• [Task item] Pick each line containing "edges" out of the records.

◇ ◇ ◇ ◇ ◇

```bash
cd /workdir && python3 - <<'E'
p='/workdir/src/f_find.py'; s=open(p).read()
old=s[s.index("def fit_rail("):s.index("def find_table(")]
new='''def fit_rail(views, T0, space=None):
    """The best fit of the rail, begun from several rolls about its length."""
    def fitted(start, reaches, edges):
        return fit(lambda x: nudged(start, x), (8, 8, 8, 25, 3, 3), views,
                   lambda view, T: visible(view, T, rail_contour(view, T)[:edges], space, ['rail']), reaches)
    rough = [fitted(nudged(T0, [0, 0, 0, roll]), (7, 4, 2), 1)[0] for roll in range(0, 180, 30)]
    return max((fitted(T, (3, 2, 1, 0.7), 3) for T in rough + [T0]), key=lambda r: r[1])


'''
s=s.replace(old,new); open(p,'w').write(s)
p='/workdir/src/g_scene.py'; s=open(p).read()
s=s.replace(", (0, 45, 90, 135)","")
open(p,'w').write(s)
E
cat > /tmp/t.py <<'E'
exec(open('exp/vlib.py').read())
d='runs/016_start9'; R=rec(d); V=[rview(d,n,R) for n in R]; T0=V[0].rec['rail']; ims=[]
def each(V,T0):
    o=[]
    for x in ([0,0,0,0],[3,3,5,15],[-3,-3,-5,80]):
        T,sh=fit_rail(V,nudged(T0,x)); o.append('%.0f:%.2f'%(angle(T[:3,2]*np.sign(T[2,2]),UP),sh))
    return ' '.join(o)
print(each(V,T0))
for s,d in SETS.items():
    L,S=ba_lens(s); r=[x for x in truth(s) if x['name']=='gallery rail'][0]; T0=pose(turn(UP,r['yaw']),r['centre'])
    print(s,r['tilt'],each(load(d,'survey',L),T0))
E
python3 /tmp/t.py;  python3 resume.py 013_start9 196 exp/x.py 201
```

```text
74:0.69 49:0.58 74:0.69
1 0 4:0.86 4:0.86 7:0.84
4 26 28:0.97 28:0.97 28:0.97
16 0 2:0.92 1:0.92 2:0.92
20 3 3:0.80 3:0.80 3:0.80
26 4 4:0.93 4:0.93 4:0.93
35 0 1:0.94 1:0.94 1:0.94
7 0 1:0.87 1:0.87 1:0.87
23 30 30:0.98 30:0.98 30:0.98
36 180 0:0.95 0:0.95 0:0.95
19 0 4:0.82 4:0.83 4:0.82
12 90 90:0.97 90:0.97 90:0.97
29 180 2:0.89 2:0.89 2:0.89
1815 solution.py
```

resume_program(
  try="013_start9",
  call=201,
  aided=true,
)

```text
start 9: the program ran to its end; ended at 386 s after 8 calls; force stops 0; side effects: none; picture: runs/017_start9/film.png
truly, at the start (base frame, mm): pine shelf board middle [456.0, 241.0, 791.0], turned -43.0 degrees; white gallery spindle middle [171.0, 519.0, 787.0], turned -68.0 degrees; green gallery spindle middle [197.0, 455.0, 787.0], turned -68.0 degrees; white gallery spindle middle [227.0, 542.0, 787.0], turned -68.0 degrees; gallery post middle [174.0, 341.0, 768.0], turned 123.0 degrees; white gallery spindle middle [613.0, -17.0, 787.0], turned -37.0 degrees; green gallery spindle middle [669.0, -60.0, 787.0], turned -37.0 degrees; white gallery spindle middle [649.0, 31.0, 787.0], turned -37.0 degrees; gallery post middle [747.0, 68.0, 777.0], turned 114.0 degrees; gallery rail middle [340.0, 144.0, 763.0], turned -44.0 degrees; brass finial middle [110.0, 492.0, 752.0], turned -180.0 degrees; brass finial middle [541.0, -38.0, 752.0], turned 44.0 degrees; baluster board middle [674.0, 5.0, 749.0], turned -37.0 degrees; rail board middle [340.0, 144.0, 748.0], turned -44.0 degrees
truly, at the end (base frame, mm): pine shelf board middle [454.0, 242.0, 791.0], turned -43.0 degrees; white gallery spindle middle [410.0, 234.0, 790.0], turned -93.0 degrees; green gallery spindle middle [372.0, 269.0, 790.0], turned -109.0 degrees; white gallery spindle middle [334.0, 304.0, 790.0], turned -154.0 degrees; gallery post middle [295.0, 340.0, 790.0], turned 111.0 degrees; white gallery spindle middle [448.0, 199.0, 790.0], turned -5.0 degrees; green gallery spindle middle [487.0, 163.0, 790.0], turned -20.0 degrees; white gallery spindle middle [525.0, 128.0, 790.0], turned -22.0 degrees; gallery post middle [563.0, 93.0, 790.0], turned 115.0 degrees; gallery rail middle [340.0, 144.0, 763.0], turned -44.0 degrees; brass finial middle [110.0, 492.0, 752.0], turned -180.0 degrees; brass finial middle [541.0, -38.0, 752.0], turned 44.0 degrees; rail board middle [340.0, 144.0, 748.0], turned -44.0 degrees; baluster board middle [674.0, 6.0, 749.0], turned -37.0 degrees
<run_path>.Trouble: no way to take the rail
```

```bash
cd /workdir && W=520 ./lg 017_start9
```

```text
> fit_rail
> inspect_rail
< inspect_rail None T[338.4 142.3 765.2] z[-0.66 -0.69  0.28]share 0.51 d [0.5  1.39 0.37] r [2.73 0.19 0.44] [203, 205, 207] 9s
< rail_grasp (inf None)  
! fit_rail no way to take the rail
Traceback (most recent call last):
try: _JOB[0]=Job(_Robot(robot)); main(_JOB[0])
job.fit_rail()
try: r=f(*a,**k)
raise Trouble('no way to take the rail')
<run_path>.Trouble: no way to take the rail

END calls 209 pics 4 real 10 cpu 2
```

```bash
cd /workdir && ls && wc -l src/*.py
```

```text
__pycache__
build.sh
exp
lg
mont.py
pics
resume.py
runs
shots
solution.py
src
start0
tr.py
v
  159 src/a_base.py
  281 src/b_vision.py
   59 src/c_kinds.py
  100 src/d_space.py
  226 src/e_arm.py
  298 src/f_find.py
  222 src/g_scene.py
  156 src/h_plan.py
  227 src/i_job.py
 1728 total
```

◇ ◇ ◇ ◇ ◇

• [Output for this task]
    def fitted(start, reaches, edges):
                   lambda view, T: visible(view, T, rail_contour(view, T)[:edges], space, ['rail']), reaches)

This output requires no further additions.